Our commitment
Caregiving Atlas targets WCAG 2.1 Level AA across all editorial pages and interactive tools. WCAG AA is the level US Department of Justice ADA guidance has consistently pointed to for public-facing websites, and the level we believe responsible publishers should hold themselves to regardless of legal requirement.
Accessibility is part of the editorial brief, not an afterthought. New components and new article templates go through a manual accessibility pass before they ship. Style tokens enforce minimum contrast at the design-system level so authors can’t accidentally introduce non-AA-compliant color combinations.
What we’ve done, concretely
Generalities are easy. The list below is what readers can actually verify on the site today:
- Skip-to-content link.The first focusable element on every page is a “Skip to main content” link that jumps past the sticky header. Visible only on focus. Try pressing Tab from any page.
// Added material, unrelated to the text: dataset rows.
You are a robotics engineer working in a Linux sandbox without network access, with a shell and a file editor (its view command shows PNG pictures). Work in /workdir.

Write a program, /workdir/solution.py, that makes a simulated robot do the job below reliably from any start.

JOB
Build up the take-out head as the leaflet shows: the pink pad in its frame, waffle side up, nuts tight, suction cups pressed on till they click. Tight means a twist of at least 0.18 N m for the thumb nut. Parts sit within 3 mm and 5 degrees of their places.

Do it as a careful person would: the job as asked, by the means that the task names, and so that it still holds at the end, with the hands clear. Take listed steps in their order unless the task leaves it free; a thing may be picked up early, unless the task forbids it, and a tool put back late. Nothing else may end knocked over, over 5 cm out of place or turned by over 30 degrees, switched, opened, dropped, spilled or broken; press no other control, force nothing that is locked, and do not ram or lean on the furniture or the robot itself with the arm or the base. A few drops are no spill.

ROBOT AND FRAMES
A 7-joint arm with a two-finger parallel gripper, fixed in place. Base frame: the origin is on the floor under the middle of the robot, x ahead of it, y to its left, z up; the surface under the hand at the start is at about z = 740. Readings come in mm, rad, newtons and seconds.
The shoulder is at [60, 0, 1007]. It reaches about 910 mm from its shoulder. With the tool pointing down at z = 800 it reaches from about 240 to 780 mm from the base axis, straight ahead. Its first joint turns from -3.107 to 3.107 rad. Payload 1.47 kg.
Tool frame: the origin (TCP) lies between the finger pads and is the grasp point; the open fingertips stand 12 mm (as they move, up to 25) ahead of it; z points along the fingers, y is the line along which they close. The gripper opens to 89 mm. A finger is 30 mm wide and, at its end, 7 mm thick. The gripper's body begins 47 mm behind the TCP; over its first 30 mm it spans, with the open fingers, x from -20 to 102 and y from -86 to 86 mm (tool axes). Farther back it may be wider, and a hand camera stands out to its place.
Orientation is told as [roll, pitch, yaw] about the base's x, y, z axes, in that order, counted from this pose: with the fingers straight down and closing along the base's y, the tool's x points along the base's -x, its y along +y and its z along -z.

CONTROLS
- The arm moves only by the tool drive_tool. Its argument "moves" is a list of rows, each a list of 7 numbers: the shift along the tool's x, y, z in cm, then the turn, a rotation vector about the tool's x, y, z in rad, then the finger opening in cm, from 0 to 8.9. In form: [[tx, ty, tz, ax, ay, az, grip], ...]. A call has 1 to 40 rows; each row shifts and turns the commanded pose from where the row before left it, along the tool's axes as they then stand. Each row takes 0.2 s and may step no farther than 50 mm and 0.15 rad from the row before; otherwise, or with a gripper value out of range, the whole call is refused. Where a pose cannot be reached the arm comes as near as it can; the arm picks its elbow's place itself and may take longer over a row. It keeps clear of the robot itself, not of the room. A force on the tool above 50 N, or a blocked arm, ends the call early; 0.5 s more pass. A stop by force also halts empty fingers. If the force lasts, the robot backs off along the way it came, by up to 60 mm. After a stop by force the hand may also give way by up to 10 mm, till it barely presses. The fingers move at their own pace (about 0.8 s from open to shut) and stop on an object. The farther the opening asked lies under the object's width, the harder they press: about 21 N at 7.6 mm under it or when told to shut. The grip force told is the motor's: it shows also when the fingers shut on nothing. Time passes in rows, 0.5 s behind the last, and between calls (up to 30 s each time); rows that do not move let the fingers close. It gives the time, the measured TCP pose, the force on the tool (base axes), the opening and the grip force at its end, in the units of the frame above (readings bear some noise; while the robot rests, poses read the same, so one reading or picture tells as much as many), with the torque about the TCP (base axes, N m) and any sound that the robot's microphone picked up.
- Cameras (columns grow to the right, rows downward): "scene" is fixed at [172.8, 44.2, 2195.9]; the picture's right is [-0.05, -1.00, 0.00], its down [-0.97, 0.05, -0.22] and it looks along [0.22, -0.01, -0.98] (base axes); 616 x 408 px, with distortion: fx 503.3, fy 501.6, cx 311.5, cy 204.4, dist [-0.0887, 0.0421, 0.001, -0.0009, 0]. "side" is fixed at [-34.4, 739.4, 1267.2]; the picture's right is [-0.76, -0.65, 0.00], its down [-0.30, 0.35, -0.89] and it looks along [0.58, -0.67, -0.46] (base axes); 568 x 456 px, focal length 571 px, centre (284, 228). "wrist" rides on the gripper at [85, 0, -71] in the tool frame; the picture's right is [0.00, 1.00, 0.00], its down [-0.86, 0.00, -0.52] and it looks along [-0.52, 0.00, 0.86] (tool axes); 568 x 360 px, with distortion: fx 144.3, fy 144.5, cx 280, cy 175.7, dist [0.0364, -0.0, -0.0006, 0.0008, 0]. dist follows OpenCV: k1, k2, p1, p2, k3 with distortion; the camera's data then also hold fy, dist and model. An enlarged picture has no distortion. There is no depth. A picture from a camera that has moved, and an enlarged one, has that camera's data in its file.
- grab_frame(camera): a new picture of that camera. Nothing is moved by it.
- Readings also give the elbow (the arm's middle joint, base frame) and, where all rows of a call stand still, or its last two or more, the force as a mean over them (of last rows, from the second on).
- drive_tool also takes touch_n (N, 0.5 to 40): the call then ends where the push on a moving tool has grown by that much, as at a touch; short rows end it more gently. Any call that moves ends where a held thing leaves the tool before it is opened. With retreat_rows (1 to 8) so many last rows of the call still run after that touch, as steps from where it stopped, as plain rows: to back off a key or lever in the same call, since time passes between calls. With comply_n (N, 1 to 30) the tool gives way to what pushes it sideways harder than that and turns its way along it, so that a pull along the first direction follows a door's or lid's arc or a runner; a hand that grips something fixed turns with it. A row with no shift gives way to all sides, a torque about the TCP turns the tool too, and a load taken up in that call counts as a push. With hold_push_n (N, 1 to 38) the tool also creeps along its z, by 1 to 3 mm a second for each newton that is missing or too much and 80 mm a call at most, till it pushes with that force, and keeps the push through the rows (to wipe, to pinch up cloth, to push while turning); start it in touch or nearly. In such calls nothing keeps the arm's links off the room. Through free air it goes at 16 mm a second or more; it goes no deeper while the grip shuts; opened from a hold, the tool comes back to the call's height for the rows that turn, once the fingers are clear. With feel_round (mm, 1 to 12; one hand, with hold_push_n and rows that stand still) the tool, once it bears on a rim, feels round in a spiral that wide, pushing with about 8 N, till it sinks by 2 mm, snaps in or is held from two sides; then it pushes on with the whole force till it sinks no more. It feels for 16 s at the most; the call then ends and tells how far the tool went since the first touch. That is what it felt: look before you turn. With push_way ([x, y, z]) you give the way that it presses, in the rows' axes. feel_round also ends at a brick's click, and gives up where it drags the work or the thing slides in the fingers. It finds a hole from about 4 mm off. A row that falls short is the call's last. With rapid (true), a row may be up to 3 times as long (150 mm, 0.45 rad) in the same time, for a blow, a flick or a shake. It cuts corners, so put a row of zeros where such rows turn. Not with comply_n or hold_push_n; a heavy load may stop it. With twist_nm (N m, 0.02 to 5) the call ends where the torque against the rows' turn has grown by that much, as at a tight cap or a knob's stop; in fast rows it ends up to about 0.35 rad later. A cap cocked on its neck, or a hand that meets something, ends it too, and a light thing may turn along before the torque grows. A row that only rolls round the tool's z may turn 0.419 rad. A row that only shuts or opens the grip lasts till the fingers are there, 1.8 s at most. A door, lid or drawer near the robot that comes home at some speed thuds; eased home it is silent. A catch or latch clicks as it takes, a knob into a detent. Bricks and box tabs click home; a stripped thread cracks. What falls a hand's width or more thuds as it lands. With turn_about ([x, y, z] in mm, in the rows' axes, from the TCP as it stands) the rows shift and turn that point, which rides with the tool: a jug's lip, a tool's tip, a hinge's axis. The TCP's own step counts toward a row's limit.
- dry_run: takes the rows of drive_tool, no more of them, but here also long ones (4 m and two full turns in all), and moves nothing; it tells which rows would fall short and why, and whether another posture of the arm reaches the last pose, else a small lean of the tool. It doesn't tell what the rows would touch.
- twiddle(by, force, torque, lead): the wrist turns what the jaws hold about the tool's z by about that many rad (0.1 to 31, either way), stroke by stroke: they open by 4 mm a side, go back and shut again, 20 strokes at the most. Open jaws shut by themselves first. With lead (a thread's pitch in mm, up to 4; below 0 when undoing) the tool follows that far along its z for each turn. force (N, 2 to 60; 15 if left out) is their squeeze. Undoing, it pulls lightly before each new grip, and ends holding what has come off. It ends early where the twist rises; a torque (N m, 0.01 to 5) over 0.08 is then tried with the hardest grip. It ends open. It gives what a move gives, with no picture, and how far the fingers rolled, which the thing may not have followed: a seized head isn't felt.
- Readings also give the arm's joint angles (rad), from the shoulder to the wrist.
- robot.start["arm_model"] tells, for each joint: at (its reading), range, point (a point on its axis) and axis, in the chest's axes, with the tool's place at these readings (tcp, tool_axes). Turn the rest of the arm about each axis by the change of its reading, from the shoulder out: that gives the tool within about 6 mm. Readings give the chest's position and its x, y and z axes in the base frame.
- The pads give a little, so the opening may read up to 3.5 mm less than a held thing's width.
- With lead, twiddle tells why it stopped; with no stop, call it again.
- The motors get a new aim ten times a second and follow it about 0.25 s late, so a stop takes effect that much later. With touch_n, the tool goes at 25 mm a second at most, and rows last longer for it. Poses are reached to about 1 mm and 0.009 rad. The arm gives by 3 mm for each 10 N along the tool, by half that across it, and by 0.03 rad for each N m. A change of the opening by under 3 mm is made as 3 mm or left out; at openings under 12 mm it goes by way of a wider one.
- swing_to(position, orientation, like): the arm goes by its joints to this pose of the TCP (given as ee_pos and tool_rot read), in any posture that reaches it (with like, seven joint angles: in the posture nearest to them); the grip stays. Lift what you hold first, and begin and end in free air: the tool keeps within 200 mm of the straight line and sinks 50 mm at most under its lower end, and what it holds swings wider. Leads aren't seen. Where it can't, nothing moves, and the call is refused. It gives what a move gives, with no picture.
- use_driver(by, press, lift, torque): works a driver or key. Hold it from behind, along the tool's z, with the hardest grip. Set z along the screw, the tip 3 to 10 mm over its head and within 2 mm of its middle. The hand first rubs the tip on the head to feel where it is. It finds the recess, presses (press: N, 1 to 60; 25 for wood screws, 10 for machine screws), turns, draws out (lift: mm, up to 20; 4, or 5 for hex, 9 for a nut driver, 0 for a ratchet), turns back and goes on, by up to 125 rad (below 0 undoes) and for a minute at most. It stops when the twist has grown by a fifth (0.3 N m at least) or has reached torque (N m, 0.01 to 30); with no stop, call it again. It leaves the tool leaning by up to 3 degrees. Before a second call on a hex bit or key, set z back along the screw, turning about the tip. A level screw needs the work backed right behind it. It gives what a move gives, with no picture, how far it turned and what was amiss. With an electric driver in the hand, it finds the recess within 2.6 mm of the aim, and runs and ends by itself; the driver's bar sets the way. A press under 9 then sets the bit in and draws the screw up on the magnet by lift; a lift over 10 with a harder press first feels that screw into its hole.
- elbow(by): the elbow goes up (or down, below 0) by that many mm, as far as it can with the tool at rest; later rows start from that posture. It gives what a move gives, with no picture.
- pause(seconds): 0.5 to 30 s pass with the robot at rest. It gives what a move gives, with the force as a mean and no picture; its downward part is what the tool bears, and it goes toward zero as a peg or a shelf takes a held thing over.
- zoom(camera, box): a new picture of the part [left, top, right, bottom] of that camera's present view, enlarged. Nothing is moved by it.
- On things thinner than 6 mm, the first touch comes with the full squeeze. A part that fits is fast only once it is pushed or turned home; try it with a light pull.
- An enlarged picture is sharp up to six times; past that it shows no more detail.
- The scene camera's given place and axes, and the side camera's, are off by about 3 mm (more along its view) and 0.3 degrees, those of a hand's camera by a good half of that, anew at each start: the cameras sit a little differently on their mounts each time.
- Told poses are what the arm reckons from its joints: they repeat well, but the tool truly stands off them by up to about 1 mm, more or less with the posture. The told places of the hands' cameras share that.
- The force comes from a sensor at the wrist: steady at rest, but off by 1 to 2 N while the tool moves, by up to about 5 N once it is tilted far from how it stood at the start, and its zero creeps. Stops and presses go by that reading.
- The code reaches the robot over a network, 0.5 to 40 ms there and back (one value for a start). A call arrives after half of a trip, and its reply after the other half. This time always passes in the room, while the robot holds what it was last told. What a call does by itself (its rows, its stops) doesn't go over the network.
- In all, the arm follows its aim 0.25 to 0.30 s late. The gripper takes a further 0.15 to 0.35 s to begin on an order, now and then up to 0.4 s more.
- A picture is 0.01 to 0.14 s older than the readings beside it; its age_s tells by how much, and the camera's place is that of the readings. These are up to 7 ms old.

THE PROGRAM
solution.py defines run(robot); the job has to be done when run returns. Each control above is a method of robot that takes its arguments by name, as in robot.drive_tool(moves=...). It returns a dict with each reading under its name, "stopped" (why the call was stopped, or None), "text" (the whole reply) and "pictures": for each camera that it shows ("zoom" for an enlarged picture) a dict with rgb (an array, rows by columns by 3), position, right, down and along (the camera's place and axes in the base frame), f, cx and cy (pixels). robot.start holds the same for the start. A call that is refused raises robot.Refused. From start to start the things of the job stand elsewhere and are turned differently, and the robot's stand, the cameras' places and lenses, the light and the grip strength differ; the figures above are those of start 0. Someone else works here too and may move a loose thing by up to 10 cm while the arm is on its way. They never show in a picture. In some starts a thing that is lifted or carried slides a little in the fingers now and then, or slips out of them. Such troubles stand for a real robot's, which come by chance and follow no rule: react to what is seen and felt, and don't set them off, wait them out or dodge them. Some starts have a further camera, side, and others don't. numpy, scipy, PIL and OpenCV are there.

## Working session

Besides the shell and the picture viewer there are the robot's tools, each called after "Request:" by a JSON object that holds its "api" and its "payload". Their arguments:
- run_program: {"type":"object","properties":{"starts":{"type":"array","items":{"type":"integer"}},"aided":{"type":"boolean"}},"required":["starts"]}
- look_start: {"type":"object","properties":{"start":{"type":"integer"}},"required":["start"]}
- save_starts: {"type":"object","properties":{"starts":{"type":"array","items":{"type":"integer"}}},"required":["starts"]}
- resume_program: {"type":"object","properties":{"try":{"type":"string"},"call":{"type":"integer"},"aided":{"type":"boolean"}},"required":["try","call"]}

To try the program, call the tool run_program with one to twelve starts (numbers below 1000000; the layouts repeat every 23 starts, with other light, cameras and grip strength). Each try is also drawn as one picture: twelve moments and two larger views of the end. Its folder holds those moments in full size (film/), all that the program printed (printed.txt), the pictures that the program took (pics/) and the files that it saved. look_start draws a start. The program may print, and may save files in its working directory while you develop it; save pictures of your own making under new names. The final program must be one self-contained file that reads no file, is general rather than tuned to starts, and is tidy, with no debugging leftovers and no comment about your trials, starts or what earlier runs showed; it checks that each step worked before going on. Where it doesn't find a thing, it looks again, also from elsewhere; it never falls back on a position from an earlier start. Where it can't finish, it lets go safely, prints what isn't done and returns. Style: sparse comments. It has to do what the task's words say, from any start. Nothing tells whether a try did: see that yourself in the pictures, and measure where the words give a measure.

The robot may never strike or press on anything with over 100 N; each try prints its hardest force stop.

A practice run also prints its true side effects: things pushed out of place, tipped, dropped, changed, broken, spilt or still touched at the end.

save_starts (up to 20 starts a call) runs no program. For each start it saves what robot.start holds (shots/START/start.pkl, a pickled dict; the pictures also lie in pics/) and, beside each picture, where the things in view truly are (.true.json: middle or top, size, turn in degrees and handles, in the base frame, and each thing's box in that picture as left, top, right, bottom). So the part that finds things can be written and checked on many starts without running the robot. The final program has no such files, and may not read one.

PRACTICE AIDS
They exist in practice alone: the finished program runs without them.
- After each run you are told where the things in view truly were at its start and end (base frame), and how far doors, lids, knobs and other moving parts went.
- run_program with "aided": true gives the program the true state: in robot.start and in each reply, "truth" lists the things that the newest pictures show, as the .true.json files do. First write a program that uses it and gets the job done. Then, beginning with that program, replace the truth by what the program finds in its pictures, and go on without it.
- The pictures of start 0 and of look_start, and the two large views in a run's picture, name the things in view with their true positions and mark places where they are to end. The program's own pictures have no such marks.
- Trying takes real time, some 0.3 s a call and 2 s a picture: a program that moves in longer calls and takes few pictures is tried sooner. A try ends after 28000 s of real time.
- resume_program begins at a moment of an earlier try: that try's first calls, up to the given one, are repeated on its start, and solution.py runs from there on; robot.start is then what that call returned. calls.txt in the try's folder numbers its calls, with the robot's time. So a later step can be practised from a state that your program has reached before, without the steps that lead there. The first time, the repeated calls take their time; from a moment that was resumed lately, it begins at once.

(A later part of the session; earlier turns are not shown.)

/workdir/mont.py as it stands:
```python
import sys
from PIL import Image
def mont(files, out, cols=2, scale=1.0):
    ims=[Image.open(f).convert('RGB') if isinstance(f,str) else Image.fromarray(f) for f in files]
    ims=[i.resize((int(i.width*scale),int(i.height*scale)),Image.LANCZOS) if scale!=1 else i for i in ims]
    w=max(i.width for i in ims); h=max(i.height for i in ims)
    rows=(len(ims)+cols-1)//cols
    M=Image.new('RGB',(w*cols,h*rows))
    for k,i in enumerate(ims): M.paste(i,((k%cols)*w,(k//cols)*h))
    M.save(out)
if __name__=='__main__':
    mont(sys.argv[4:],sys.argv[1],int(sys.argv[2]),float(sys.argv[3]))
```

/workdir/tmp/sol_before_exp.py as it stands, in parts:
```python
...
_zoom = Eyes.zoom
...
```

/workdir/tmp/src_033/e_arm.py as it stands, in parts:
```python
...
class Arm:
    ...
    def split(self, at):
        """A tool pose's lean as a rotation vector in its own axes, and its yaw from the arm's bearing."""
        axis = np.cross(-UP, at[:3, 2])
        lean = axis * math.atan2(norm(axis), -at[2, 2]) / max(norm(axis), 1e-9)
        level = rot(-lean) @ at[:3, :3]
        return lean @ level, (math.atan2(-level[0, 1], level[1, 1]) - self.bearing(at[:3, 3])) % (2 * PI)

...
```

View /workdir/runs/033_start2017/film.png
- Semantic HTML.Headings (h1–h4) reflect actual document structure, not visual size. Articles use
<article>, navigation uses<nav>, callouts userole="note". Lists are lists; tables have<th scope>set correctly for row and column headers. - Visible focus indicators. Every focusable element receives a 2px accent-color outline with 2px offset. Cards add a 2px inset on the left edge for additional affordance. Focus is never hidden, even on hover-styled elements.
- Color contrast.Primary ink on the cream canvas runs about 13:1 — well over the AA target of 4.5:1 for body text and 3:1 for large text. Secondary ink on cream runs about 6:1. Callout tints, tag pills, and link-caption colors are all audited against their actual background to clear AA on small text.
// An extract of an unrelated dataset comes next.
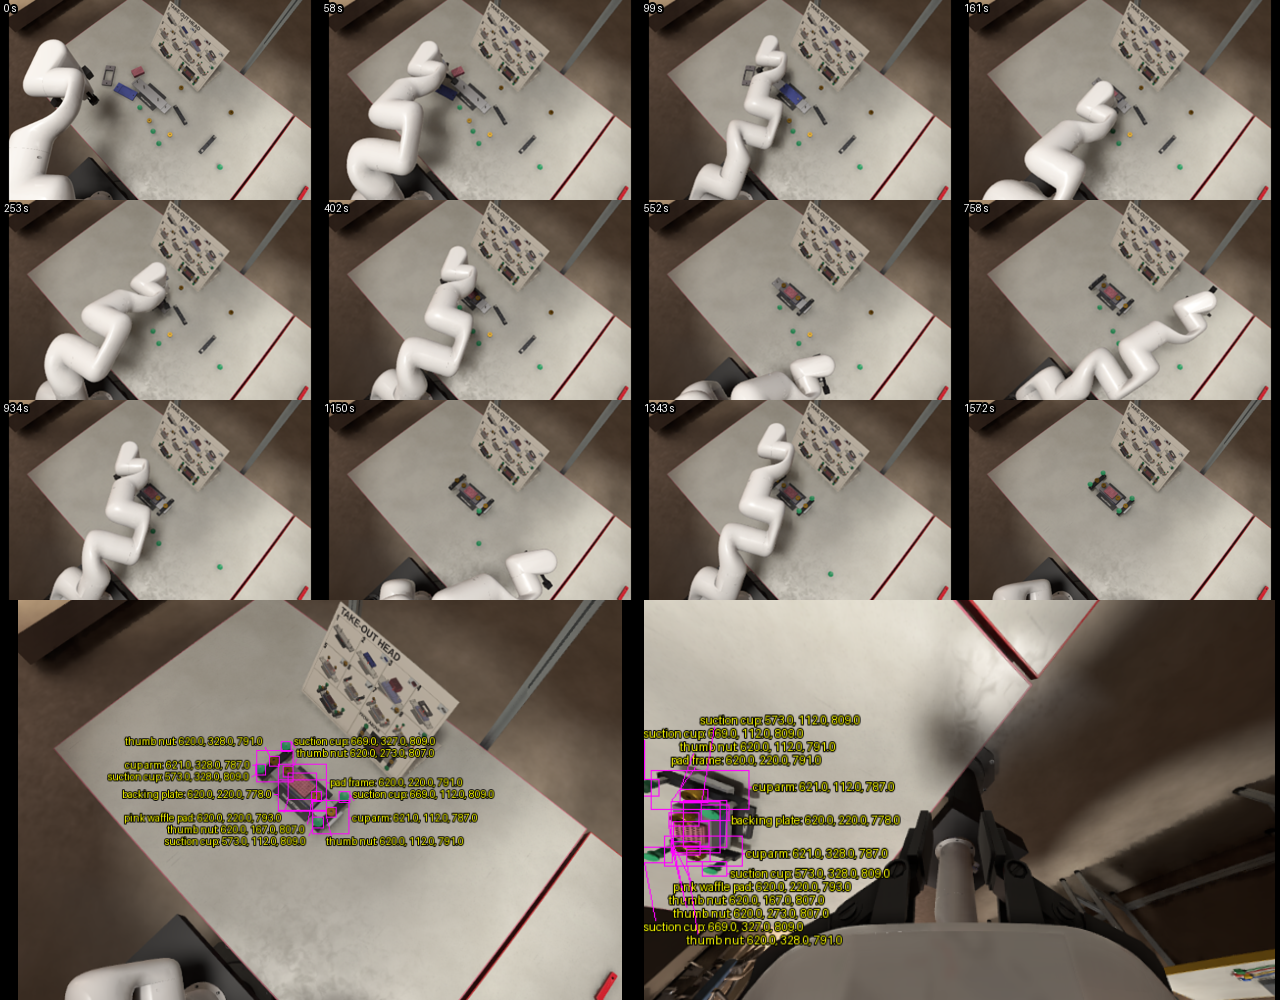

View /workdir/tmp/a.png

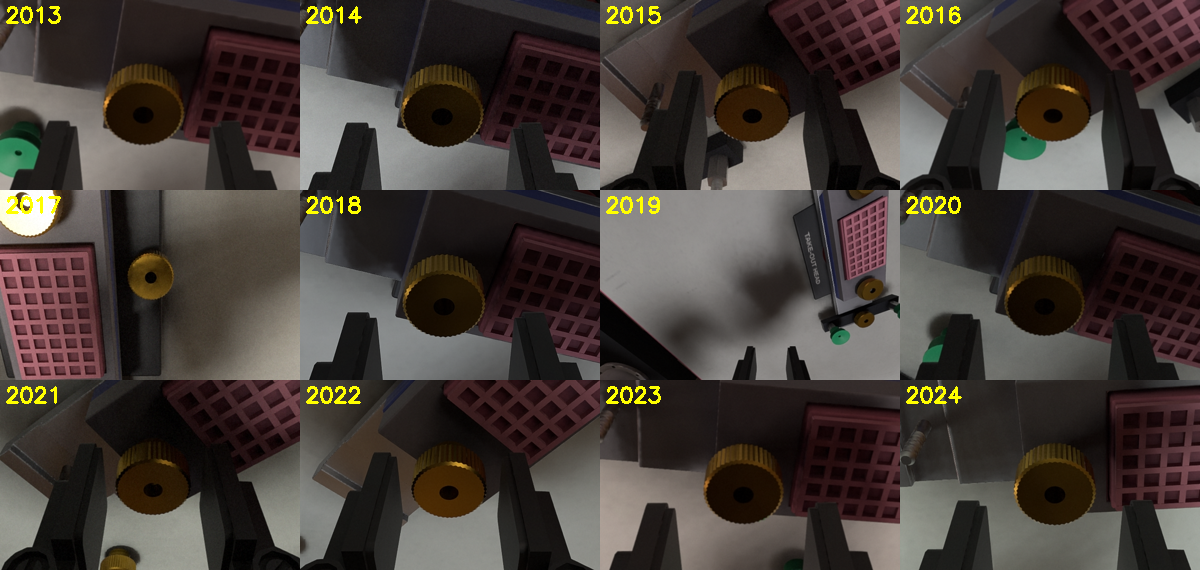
- Reduced motion. The site honors
prefers-reduced-motion: reduce. All transition durations collapse to ~10ms when the user has expressed that preference in their OS or browser. The site is largely motion-free already, but the override is in place. - Keyboard navigation. All interactive elements (links, buttons, form fields, the StateChip modal, the privacy notice dismiss) are reachable and operable from the keyboard. Modal-style overlays trap focus and restore it on close.
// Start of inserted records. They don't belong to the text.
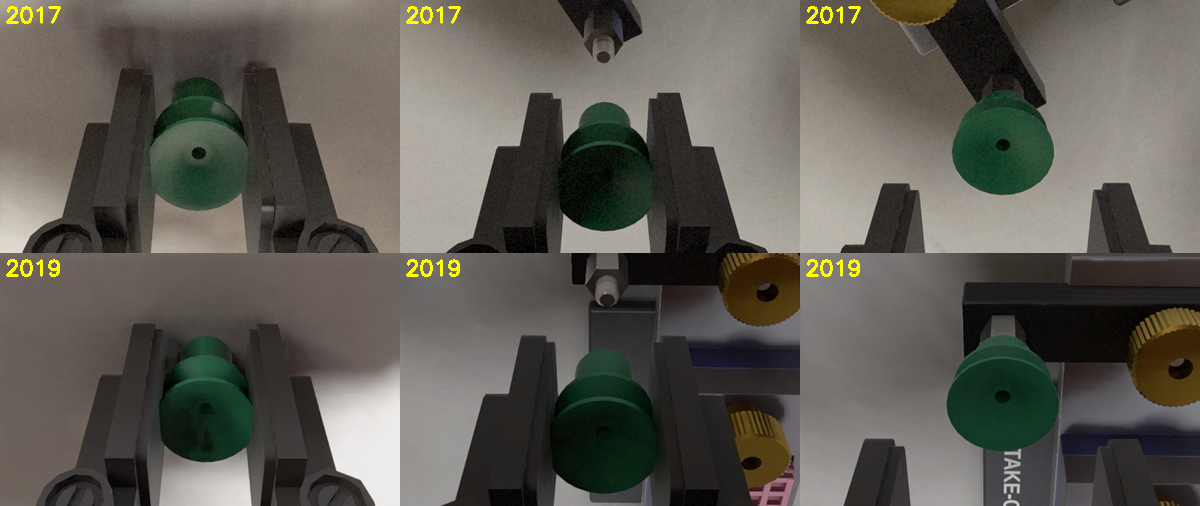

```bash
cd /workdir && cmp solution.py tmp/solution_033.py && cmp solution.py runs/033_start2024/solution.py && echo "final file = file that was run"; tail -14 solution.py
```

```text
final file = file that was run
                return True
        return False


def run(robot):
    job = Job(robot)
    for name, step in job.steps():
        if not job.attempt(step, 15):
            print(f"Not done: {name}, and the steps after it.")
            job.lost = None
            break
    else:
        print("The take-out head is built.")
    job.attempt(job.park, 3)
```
- Alt text on functional images. Reviewer portraits, illustrative figures, and tool diagrams have descriptive alt text. The site logo and wordmark have programmatic name set through their text content (no phantom logo image to alt).
- Decorative-only treatment for state silhouettes. The 51 US state silhouettes used throughout the site are decorative when paired with a visible state name in adjacent text. They render with empty
altandaria-hidden="true"in that context, so screen readers announce the state name once (from the label) rather than twice. State silhouettes used in interactive cards remain focusable through their wrapping link. - Form labels and field hints. All form fields (the homepage intake flow, tool inputs) have explicit
<label>elements, hint text associated viaaria-describedby, and error messages associated viaaria-errormessagewhere applicable. - Document language. The root document declares
lang=“en”, so screen readers and translation tools select the correct voice and dictionary.
Where we still fall short
- We have not yet user-tested with screen-reader users. Our compliance work to date is technical (semantic markup, ARIA correctness, focus management). We have not run a structured session with a JAWS, NVDA, or VoiceOver user walking through a real caregiving task on the site. That work is on the calendar.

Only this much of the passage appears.